Zack here. The good stuff (inflation, which is actually the polar opposite of “good”) came out on Friday, but there was lots of interesting data Monday-Thursday too. Let’s get right into it.
Monday
Biden Helps Solar
Biden plans to give solar developers a two-year break from tariffs on panel imports. This is good news, as solar development has been largely stalled by a Commerce Department probe of allegations that China is circumventing tariffs. It’s a bizarre and somewhat convoluted story (you can read more about it here).

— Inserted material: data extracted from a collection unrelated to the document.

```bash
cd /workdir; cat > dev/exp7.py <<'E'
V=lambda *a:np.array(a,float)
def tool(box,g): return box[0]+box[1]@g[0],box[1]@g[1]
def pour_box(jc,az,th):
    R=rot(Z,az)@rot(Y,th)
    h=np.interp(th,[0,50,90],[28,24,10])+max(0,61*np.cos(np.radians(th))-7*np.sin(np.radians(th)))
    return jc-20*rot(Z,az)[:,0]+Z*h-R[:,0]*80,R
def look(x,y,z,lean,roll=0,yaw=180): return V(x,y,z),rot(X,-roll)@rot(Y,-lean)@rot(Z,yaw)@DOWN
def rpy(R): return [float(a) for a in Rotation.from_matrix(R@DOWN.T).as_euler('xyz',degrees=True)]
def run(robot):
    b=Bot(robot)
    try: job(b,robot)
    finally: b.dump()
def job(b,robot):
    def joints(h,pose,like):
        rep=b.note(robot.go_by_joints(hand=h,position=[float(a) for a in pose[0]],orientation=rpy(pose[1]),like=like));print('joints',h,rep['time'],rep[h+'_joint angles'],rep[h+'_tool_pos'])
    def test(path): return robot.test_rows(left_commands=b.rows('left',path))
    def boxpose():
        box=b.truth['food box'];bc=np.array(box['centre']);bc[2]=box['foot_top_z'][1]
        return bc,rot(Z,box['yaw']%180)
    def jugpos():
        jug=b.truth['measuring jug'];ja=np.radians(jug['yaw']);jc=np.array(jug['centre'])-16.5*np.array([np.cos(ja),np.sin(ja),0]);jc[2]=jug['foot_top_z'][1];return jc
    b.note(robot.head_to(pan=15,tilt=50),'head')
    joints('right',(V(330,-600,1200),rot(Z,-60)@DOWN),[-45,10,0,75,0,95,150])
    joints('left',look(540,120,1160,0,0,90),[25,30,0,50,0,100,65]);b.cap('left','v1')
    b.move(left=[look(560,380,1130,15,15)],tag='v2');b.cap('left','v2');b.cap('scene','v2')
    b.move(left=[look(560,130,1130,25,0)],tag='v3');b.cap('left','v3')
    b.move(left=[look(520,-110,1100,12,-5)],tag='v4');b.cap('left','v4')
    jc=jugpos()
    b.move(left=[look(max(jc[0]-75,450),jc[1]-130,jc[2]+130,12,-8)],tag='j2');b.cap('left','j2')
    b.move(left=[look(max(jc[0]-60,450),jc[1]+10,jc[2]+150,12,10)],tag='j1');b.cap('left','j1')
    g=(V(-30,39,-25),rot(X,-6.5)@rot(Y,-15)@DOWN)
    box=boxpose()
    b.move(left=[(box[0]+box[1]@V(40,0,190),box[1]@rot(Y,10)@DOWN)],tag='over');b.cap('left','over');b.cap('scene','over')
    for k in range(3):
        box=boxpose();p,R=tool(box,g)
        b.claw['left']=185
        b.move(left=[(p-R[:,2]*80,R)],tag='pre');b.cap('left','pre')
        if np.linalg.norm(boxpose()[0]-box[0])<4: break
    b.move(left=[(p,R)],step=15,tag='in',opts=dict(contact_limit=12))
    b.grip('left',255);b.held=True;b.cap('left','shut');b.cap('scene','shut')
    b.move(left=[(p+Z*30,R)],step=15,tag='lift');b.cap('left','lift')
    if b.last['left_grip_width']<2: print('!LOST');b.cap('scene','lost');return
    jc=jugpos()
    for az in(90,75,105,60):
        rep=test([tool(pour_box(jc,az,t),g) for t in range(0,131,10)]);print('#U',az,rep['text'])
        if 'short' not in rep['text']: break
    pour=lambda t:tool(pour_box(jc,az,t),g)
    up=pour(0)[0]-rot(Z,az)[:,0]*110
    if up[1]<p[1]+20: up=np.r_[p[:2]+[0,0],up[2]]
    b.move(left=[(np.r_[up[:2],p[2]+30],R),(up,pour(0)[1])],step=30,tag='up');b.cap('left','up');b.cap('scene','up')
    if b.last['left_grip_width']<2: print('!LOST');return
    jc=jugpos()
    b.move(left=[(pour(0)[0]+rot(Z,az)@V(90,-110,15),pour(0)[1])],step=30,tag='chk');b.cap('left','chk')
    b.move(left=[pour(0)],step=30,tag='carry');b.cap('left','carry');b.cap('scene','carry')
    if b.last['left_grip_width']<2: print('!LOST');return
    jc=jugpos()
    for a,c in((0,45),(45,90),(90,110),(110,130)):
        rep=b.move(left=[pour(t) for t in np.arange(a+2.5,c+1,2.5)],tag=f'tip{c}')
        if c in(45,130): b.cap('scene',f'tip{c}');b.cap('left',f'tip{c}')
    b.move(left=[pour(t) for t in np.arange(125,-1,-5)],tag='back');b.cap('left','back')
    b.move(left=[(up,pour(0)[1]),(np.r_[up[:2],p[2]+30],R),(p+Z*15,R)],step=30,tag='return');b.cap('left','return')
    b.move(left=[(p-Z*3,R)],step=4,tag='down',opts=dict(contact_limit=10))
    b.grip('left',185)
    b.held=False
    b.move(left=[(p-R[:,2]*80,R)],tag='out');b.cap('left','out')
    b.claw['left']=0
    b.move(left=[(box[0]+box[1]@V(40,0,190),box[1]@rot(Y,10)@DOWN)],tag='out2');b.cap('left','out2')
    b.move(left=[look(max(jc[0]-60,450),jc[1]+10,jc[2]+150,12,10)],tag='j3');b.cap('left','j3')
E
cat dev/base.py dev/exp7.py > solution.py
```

POTUS also plans to use the Defense Protection Act to help the sector get necessary components. To me, this is good news, and we should be doing everything we can to limit the costs of developing green energy capacity. Lengthy environmental reviews come to mind, which this administration has also taken steps to address (full disclosure, I have no idea if that acceleration has been helpful).
Tuesday
Goods and Services Trade Balance
The U.S. trade balance narrowed pretty sharply from March to April, down $20.6 billion or 19.1%, as imports tumbled and exports surged. This is the lowest the trade deficit has been in 2022. Despite the decline, imports were at the second highest level on record in April, behind only March 2022, while exports climbed to their highest level ever. Year-to-date, the deficit has expanded 41.1% over the first four months of 2021.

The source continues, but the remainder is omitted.